The Empathy Clinic aims to use art to enrich communication tools, particularly through virtual reality and the concept of perception sharing. In one virtual reality exhibit, Being Debra, participants step into the world of Dr Debra Keenahan, an artist, academic and disability activist with dwarfism.
In Being Debra Dr Keehahan, who holds a PhD in Psychology on the subject of Dehumanization and is currently completing a second PhD in Visual Arts at UNSW, offers the audience a taste of the embodied experience of being a dwarf in contemporary Australian society. It captures interactions that have happened to Dr Keenahan throughout her life including flashbacks to Debra’s memories of school, dating, and engaging with authority figures, including doctors, as well as her routine daily encounters in a park.
“Because we are so physically different from other people, it can be very hard for others to understand our experience and our perspective,” said Dr Keenahan, referring to herself and her daughter, Sarah, who also has the condition achondroplasia dwarfism. “Consequently, that can all too often, unfortunately, lend itself to people dehumanising us – they objectify us, infantilise us and treat us like children or dolls. Virtual reality provides an opportunity in which to immerse people in the sorts of interactions and present them with the perspective that we experience better than any other medium.”
In addition to creating the clinic, a team of artists and psychologists from fEEL developed an app-based Course of Empathy, a practical tool to complement a participant’s visit to The Empathy Clinic. It is also available to anyone seeking to enhance empathy skills.
The festival will also feature the world premiere of two new virtual reality works exploring mental health and healing from Aboriginal perspectives, created by the acclaimed collective project Uti Kulintjaku (UK). Formed from the Ngangkari traditional healers and artists of the NPY Women’s Council, the UK addresses community issues of mental health from both Aboriginal and Western perspectives.

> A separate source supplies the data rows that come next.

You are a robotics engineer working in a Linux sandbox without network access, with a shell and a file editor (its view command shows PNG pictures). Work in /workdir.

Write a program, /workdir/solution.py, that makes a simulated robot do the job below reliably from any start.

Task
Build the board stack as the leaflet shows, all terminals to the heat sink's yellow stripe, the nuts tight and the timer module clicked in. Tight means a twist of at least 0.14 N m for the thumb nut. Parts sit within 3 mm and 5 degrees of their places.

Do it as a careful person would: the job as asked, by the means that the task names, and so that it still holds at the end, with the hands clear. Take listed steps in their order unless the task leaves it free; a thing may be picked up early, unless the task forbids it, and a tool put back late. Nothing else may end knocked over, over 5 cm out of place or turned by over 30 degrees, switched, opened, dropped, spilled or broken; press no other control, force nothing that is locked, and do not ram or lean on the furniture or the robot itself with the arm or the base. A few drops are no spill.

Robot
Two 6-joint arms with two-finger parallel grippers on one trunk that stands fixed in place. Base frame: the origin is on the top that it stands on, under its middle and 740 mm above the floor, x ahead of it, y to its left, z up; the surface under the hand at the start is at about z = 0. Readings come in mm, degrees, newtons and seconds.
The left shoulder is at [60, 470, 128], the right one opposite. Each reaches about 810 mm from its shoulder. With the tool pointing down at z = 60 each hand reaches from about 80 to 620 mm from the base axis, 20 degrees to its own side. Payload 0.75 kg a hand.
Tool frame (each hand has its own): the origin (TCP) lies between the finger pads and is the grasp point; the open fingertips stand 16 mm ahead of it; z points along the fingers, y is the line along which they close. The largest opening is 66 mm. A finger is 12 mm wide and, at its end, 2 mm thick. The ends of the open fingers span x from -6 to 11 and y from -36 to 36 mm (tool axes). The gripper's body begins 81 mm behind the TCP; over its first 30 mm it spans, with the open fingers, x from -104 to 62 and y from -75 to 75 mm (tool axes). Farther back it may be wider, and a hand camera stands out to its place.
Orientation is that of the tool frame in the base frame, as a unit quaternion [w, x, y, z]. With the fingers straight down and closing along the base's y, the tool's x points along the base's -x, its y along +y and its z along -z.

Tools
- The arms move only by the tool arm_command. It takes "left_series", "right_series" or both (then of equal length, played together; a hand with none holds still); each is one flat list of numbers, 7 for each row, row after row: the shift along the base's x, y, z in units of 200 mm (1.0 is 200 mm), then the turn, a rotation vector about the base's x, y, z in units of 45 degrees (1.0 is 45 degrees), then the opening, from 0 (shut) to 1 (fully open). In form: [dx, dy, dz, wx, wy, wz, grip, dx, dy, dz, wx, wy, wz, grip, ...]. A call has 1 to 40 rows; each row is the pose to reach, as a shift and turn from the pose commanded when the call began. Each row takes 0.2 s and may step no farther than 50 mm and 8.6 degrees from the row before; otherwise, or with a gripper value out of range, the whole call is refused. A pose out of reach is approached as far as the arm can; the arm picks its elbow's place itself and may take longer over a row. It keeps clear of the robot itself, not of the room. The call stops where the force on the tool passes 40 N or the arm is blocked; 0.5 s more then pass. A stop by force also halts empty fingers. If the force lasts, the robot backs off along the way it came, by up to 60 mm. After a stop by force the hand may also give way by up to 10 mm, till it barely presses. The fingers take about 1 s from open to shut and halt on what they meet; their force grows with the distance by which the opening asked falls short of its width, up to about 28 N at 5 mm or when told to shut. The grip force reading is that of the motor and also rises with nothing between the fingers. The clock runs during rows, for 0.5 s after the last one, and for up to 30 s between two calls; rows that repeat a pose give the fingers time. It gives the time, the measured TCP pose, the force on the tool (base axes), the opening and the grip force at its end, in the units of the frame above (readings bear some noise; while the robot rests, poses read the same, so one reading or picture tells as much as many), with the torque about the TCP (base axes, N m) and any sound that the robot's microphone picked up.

Working with Big Anxiety and fEEL, the team have created two new virtual reality works, sharing their healing practices through creative visualisation, including Waumananyi: The Song on the Wind, an Anangu-led response to the experiences of constraint, entrapment and depression through the traditional story of The Man in the Log.
Both virtual reality projects are designed by UNSW Art & Design’s Volker Kuchelmeister, a senior research fellow in fEEL at the National Institute of Experimental Arts.
“The virtual reality experience asks ‘what is it really like to be physically and mentally trapped in a space that you can’t escape from?’ In this case you can see through holes in the log and you can see people you love and people in your community, but you can no longer connect with them. It became a profound metaphor for incarceration, separation, addiction and that sense of powerlessness that many people experience.”
The Big Anxiety Festival opens on 27 September and runs until 9 November 2019 at venues across Sydney.